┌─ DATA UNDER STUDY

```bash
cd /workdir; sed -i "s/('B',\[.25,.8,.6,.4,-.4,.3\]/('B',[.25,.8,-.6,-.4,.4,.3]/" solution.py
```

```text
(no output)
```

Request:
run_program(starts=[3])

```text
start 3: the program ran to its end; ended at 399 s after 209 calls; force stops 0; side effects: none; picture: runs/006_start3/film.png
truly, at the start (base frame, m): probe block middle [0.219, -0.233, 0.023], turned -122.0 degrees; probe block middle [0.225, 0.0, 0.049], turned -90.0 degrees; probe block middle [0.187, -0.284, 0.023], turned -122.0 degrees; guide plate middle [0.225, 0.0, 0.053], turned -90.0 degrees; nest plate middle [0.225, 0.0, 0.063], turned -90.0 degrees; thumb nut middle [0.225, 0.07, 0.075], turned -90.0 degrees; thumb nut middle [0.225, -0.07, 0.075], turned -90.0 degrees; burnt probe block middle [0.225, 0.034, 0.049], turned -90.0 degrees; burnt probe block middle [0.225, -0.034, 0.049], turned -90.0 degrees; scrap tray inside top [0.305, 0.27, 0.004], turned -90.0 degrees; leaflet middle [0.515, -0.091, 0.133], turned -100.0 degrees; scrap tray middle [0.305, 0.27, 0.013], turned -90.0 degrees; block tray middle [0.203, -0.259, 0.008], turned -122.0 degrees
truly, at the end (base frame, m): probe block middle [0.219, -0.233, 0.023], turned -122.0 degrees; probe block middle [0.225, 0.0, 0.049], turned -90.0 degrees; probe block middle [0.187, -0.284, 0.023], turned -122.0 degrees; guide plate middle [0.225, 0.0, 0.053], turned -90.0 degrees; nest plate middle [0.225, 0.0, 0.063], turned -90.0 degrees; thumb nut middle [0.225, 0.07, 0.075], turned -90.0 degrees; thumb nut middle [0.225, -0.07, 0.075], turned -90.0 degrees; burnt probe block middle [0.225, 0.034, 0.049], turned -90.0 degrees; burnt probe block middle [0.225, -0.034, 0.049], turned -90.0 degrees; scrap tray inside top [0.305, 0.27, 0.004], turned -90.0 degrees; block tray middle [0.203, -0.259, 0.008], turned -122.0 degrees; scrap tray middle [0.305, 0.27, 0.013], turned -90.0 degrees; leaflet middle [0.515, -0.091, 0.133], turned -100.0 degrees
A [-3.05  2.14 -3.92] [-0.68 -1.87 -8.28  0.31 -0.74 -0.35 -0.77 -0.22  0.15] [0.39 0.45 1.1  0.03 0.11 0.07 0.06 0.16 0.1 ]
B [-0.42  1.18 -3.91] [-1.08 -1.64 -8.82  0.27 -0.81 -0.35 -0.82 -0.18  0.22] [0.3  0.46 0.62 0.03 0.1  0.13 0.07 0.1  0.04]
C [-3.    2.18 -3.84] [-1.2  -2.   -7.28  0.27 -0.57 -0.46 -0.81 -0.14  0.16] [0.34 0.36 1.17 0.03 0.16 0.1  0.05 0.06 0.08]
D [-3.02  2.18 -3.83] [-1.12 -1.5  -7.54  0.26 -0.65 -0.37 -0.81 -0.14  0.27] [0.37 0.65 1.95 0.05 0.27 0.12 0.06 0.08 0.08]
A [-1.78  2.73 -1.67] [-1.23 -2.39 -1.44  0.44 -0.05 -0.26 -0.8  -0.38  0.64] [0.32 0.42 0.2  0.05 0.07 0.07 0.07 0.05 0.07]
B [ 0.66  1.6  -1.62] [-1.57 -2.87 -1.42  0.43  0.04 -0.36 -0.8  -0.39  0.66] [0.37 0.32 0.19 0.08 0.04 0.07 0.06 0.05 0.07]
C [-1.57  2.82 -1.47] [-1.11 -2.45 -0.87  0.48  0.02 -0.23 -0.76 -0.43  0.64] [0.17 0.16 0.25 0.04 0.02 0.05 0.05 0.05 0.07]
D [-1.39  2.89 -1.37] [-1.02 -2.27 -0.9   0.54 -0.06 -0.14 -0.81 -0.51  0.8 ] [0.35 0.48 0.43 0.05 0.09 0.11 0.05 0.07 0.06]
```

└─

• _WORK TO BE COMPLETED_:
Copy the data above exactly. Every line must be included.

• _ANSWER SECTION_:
```bash
cd /workdir; sed -i "s/('B',\[.25,.8,.6,.4,-.4,.3\]/('B',[.25,.8,-.6,-.4,.4,.3]/" solution.py
```

```text
(no output)
```

Request:
run_program(starts=[3])

```text
start 3: the program ran to its end; ended at 399 s after 209 calls; force stops 0; side effects: none; picture: runs/006_start3/film.png
truly, at the start (base frame, m): probe block middle [0.219, -0.233, 0.023], turned -122.0 degrees; probe block middle [0.225, 0.0, 0.049], turned -90.0 degrees; probe block middle [0.187, -0.284, 0.023], turned -122.0 degrees; guide plate middle [0.225, 0.0, 0.053], turned -90.0 degrees; nest plate middle [0.225, 0.0, 0.063], turned -90.0 degrees; thumb nut middle [0.225, 0.07, 0.075], turned -90.0 degrees; thumb nut middle [0.225, -0.07, 0.075], turned -90.0 degrees; burnt probe block middle [0.225, 0.034, 0.049], turned -90.0 degrees; burnt probe block middle [0.225, -0.034, 0.049], turned -90.0 degrees; scrap tray inside top [0.305, 0.27, 0.004], turned -90.0 degrees; leaflet middle [0.515, -0.091, 0.133], turned -100.0 degrees; scrap tray middle [0.305, 0.27, 0.013], turned -90.0 degrees; block tray middle [0.203, -0.259, 0.008], turned -122.0 degrees
truly, at the end (base frame, m): probe block middle [0.219, -0.233, 0.023], turned -122.0 degrees; probe block middle [0.225, 0.0, 0.049], turned -90.0 degrees; probe block middle [0.187, -0.284, 0.023], turned -122.0 degrees; guide plate middle [0.225, 0.0, 0.053], turned -90.0 degrees; nest plate middle [0.225, 0.0, 0.063], turned -90.0 degrees; thumb nut middle [0.225, 0.07, 0.075], turned -90.0 degrees; thumb nut middle [0.225, -0.07, 0.075], turned -90.0 degrees; burnt probe block middle [0.225, 0.034, 0.049], turned -90.0 degrees; burnt probe block middle [0.225, -0.034, 0.049], turned -90.0 degrees; scrap tray inside top [0.305, 0.27, 0.004], turned -90.0 degrees; block tray middle [0.203, -0.259, 0.008], turned -122.0 degrees; scrap tray middle [0.305, 0.27, 0.013], turned -90.0 degrees; leaflet middle [0.515, -0.091, 0.133], turned -100.0 degrees
A [-3.05  2.14 -3.92] [-0.68 -1.87 -8.28  0.31 -0.74 -0.35 -0.77 -0.22  0.15] [0.39 0.45 1.1  0.03 0.11 0.07 0.06 0.16 0.1 ]
B [-0.42  1.18 -3.91] [-1.08 -1.64 -8.82  0.27 -0.81 -0.35 -0.82 -0.18  0.22] [0.3  0.46 0.62 0.03 0.1  0.13 0.07 0.1  0.04]
C [-3.    2.18 -3.84] [-1.2  -2.   -7.28  0.27 -0.57 -0.46 -0.81 -0.14  0.16] [0.34 0.36 1.17 0.03 0.16 0.1  0.05 0.06 0.08]
D [-3.02  2.18 -3.83] [-1.12 -1.5  -7.54  0.26 -0.65 -0.37 -0.81 -0.14  0.27] [0.37 0.65 1.95 0.05 0.27 0.12 0.06 0.08 0.08]
A [-1.78  2.73 -1.67] [-1.23 -2.39 -1.44  0.44 -0.05 -0.26 -0.8  -0.38  0.64] [0.32 0.42 0.2  0.05 0.07 0.07 0.07 0.05 0.07]
B [ 0.66  1.6  -1.62] [-1.57 -2.87 -1.42  0.43  0.04 -0.36 -0.8  -0.39  0.66] [0.37 0.32 0.19 0.08 0.04 0.07 0.06 0.05 0.07]
C [-1.57  2.82 -1.47] [-1.11 -2.45 -0.87  0.48  0.02 -0.23 -0.76 -0.43  0.64] [0.17 0.16 0.25 0.04 0.02 0.05 0.05 0.05 0.07]
D [-1.39  2.89 -1.37] [-1.02 -2.27 -0.9   0.54 -0.06 -0.14 -0.81 -0.51  0.8 ] [0.35 0.48 0.43 0.05 0.09 0.11 0.05 0.07 0.06]
```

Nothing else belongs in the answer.